Paddle8: Bringing the Art Auction House Online
Combining the ease and efficiency of e-commerce with the taste and trust of a traditional auction house.
Online auctions are nothing new. Since 1995 anonymous buyers have been able to outbid strangers for any item imaginable, right from the comfort of their couch. But the reach, convenience and cost-efficiencies of this model have only recently infiltrated the opaque and tradition-laden world of fine art.
Though Sotheby’s, Christie’s, Philips and Bonhams all allow customers to submit bids online, these industry incumbents merely added a new channel to existing – and increasingly dated – business models, to address existing – and increasingly aged – customers. It was this opportunity gap that drove the founders of online auction house Paddle8 to create “a destination that combined the ease and efficiency of e-commerce with the taste and trust of a traditional auction house.” The four founders brought together various backgrounds in art, luxury, tech and commerce (as well as two HBS degrees), and in 2011 launched a new type of online art business with a slick operating model to match.
More than just e-Bay for Art
Paddle8’s business model is relatively simple. Interested buyers sign up for membership online, browse through art by theme or artist or collector, enter their maximum bid and sit back and wait. If they win, next steps mirror any modern online check-out process, including payment, shipping and receipt.
For those consigning to sell art, the process is no more complex.Sellers photograph and submit their work, await the approval of Paddle8’s research specialists (less than 10% of submissions are accepted), monitor their work’s auction online and finally receive payment within 30 days. In fact, anyone anywhere in the world can submit a photo of a work via Paddle8’s app and receive a complementary auction estimate within five business days.
But a few key differences make Paddle8 unique within the realm of art e-commerce, mostly relating to pricing. Though the prices of art on Paddle8 are largely comparable to Artsy and other online alternatives (significantly lower on average than the big four), its fees are transparent and selling prices are never disclosed. These are two major departures from previous auction models. Traditional auction houses layer vendor’s commissions, buyer’s premiums and a number of other transaction-related fees atop the lot “price.” Many times these fees are not listed outside of contract fine print, and the major houses change them frequently and differently across sales and even individual lots. At Paddle8, the vendor’s commission is 8% and the buyer’s premium is 15%. Always. Not only is this clear and consistent, it’s also considerably lower than standard industry fees. Paddle8 also made the exceptional decision not to disclose selling prices, protecting buyers’ privacy and artists’ collection value.
Modern Operating Efficiency
There are a number of aspects of Paddle8’s operating model that enable its pricing structure, industry-beating fees and high consumer engagement.
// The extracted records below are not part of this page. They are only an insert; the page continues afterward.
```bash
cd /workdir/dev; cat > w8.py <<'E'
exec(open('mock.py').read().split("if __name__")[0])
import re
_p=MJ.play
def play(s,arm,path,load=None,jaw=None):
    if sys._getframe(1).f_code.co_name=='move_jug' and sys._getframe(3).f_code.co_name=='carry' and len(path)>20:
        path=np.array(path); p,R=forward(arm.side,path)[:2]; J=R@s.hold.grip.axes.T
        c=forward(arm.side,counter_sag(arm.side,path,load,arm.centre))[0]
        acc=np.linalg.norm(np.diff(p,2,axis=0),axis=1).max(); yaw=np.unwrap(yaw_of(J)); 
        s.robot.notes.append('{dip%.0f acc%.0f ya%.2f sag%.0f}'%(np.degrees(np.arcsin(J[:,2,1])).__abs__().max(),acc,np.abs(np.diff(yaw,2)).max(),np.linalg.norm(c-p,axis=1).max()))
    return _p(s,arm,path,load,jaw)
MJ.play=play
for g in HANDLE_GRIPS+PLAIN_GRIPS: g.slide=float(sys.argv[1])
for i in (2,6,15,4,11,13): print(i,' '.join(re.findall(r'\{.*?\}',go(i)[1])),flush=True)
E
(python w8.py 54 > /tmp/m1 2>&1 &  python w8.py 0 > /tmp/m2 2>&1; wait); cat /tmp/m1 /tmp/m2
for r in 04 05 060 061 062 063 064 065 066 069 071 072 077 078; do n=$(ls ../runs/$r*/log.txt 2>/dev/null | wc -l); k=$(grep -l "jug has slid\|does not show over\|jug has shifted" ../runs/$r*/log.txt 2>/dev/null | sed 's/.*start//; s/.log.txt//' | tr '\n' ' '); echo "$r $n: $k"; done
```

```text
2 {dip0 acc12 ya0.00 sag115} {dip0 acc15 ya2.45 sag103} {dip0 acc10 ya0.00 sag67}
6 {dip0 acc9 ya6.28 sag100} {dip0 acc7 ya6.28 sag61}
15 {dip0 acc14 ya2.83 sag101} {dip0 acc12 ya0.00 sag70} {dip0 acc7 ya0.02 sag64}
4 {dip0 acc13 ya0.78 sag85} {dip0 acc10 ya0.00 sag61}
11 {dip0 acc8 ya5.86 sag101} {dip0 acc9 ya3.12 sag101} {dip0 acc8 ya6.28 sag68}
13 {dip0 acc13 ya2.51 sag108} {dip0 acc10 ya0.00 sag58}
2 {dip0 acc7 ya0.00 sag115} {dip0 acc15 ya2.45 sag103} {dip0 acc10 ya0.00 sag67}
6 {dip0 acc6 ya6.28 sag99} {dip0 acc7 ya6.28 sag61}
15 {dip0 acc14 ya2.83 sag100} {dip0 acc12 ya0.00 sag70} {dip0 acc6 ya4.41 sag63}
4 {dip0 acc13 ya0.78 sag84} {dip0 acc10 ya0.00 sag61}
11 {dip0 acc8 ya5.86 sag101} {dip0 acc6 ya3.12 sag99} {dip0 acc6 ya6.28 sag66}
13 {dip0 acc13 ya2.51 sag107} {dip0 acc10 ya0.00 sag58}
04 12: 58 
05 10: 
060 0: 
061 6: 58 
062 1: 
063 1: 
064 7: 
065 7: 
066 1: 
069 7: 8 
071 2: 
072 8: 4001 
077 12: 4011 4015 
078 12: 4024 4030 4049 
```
By removing many of the pain points of the traditional process of buying and selling at auction, streamlining shipping and insurance, and eliminating high costs like physical exhibitions and catalogues, Paddle8 is able to pass those savings back to buyers and sellers.
From a logistical standpoint, it’s notable that Paddle8 doesn’t collect or photograph the works themselves, negating the need for storage, pre-auction shipping or multi-month insurance. Like many non-art e-commerce sites, Paddle8’s inventory sits in its sellers’ homes until the company itself arranges for it to be shipped directly to the buyer. Paddle8 also holds themed auctions over the span of a week, taking a hint from fashion flash sale sites. In fact, its clean and simple web and mobile platforms resemble luxury apparel sites more than anything else. Handling this process from start to finish online also allows for easier collection and leveraging of vast amounts of data: buyer-, seller- and artist-specific.
Financing the Future
Just last month, Paddle8 closed another round of equity financing, bringing its total funding to $44 million. Its revenues for the first six months of 2015 totaled $25 million, and its year-on-year revenue growth is north of 140%, well ahead of its competition. Rather than trying to fit the traditional auction house into an online model, Paddle8 is building operations and technology that transforms the entire auction experience. It seems that already the strike of a gavel has become the click of a mouse.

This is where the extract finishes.